Mina Loy descends on D.C.

On February 9, 2018, Suzanne Churchill and Linda Kinnahan attended an Office of Digital Humanities (ODH) Project Directors Meeting in Washington, DC. The day-long meeting helped us focus, manage this project, and get the word out. We also watched more than forty 3-minute lightning presentations, where we learned about all the amazing DH projects NEH is funding. By the end of the day, our heads were full things to do, including:

  • enter the project schedule into our Outlook calendars, including deadlines for submitting reports.
  • keep track of media coverage, write press releases, and write about our project in journas such as the American Scholar and Digital Humanities Quarterly.
  • communicate with our congressional representatives to tell them about what we’re doing so they know what they’re paying for.
  • make creative use of social media, e.g. Tweet, post to Facebook, Snapchat, create an Instagram story, and swipe it to Medium.
  • think about who your audience is and identify them where they are, using different hashtags to join different conversations.
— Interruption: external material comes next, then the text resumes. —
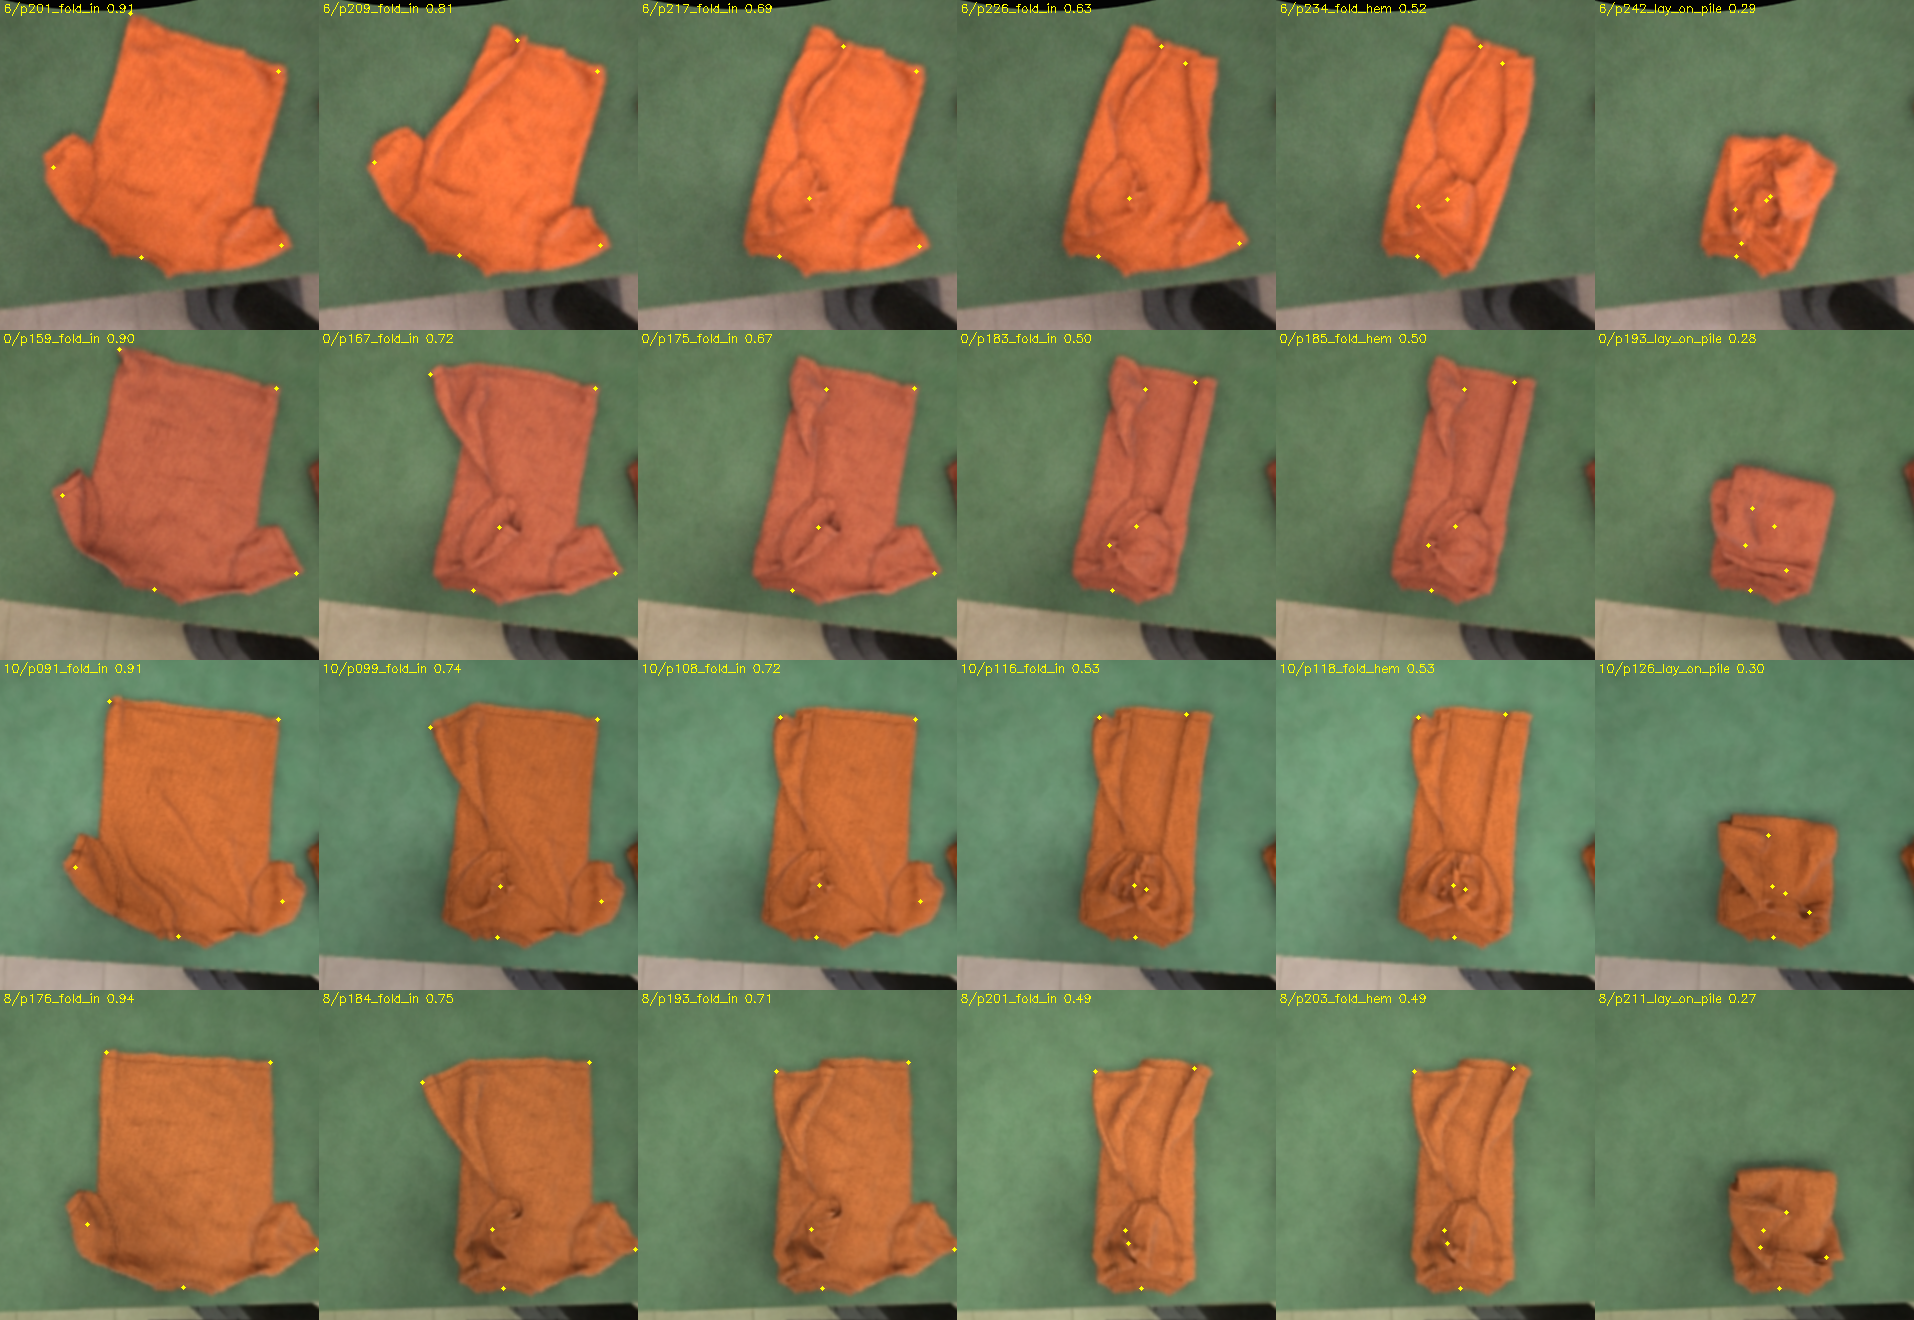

The best part was learning that the terrific ODH staff have resources, expertise, and eagerness to help. We are definitely going to open those channels of communication.

During the talks and lightning presentations, we also got ideas for ways we can develop Mina Loy: Navigating the Avant-garde:

  • use the “news/events” blog to update our advisory board and other interested people about what we’re doing and when, and allow users to subscribe to updates.
  • link the site to our new social media accounts so people can follow and share us.
  • create an interactive “Guess the date?” quiz for Loy’s writing and art, encouraging users to interact with her work and experience firsthand the difficulty of situating it in a linear chronology.
  • explore the updated Omeka S and CurateScape to see whether either platform can help us create a more effective way of showcasing selected texts by Loy and providing searchable metadata about each item.
  • contact project directors who are using WordPress to see if they’ve found a way to enhance the platform’s metadata functions.
  • contact project directors who are using split-screen technology for side-by-side viewing of texts and transcriptions to see if their tools would work for us.
  • contact ModNets about the SHARE tool for harvesting metadata, which could help them—and us.
  • try Tesserae, a free open source search engine used to detect allusions in literary texts, on Loy’s writing to see who she’s alluding to.